Rebecca Wigfield

Personal information
- Nationality: British (English)
- Born: 8 August 1988 (age 37) Kettering, England

Sport
- Sport: Bowls
- Club: Desborough Town

Medal record
Representing England
World Outdoor Championships
| Silver medal – second place | 2016 Christchurch | fours |
Atlantic Bowls Championships
| Bronze medal – third place | 2015 Paphos | pairs |
| Bronze medal – third place | 2015 Paphos | fours |
| Bronze medal – third place | 2019 Cardiff | pairs |
British Isles Championships
| Gold medal – first place | 2016 | fours |
European Championships
| Gold medal – first place | 2017 Jersey | pairs |

= Rebecca Wigfield =

English lawn and indoor bowls player

Rebecca Louise Wigfield is an English international bowls player.

== Career history ==
Rebecca Wigfield has won two National Championships; in 2013 she won the National Two‐Wood Singles followed by the 2015 National Fours.

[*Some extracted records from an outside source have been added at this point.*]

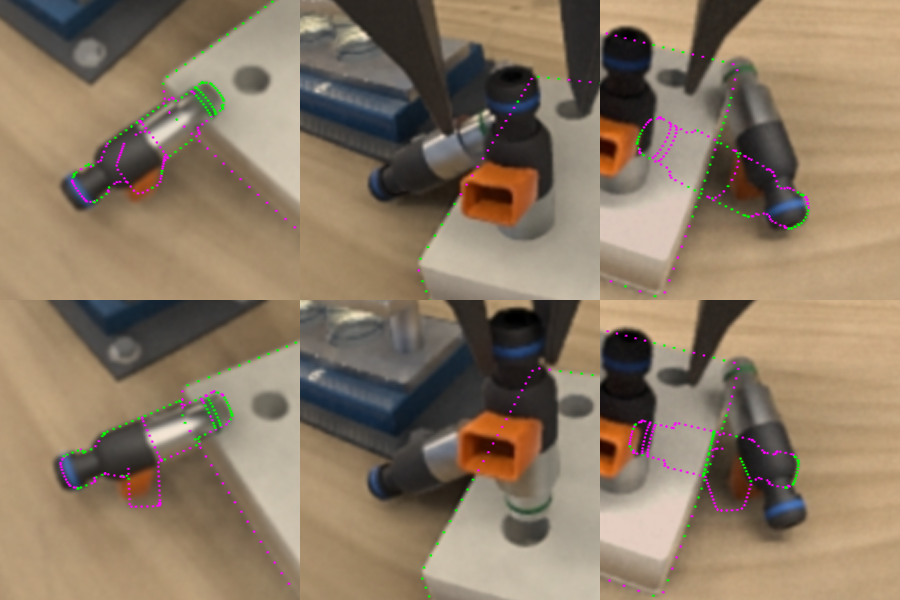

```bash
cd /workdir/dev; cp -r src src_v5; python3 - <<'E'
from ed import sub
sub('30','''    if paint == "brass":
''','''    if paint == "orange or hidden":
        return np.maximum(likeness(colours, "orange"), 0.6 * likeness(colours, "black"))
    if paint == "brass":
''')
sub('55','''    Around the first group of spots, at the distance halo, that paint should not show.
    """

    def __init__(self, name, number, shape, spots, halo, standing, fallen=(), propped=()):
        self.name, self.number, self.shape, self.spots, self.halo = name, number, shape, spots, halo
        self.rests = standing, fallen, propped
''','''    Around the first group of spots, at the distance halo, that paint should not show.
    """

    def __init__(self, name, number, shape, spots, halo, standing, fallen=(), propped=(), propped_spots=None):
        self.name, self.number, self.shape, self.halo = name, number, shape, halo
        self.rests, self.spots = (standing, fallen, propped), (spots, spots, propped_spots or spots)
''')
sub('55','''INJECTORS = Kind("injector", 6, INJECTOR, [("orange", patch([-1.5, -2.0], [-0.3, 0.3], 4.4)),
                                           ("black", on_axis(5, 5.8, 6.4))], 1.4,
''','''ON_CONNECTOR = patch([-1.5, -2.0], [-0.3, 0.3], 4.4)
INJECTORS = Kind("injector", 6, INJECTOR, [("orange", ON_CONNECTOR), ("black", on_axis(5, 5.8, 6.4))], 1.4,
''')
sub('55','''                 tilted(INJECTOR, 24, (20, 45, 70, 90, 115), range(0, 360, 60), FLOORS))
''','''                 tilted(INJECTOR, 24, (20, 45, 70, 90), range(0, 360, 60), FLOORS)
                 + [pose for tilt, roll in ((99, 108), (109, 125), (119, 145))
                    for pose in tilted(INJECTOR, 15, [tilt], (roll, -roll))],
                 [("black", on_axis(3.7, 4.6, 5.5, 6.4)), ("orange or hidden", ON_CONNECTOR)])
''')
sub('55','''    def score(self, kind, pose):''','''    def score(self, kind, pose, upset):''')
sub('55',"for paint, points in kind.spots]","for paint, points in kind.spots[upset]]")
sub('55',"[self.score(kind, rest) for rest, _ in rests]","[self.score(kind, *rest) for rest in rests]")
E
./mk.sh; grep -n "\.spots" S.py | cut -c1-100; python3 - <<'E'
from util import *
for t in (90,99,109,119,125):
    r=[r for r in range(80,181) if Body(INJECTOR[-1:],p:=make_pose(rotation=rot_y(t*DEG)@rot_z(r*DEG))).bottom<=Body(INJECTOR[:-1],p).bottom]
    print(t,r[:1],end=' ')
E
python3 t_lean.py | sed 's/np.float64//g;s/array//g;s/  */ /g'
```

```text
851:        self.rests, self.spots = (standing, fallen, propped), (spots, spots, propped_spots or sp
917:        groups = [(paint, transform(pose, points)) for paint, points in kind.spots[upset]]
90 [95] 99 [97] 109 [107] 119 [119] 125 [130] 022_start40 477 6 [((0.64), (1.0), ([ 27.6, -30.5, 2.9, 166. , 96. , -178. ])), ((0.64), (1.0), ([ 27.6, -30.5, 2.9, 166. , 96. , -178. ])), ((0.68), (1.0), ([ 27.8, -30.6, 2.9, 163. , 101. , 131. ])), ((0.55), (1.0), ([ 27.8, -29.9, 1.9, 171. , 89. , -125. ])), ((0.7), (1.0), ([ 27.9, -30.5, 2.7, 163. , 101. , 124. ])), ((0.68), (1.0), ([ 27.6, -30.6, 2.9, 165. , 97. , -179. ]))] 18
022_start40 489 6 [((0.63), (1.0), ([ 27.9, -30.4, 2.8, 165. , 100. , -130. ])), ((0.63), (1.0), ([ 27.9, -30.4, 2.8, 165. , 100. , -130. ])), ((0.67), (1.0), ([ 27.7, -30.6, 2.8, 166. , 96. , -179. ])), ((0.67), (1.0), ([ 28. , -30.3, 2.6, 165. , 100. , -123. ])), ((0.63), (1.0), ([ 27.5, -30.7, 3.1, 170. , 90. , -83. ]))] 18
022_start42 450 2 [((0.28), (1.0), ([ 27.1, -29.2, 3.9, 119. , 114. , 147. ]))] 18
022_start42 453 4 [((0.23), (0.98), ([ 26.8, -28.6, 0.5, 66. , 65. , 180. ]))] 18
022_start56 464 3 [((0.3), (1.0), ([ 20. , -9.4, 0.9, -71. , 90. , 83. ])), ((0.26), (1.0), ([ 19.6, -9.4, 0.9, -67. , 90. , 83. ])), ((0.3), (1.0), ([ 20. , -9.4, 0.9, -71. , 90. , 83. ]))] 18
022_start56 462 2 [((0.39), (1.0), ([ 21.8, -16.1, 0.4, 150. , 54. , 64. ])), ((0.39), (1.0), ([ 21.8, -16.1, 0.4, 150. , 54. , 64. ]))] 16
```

In 2016, she won the Bowls England Women’s National Champion of Champions.

The bowler who represents Northamptonshire was part of the fours team with Wendy King, Jamie-Lea Winch and Ellen Falkner who won the silver medal at the 2016 World Outdoor Bowls Championship in Christchurch.

In 2015, she won the pairs and fours bronze medals at the Atlantic Bowls Championships and in 2019 she once again won the pairs bronze medal at the Atlantic Bowls Championships.

In 2023, she represented England in the British Isles series.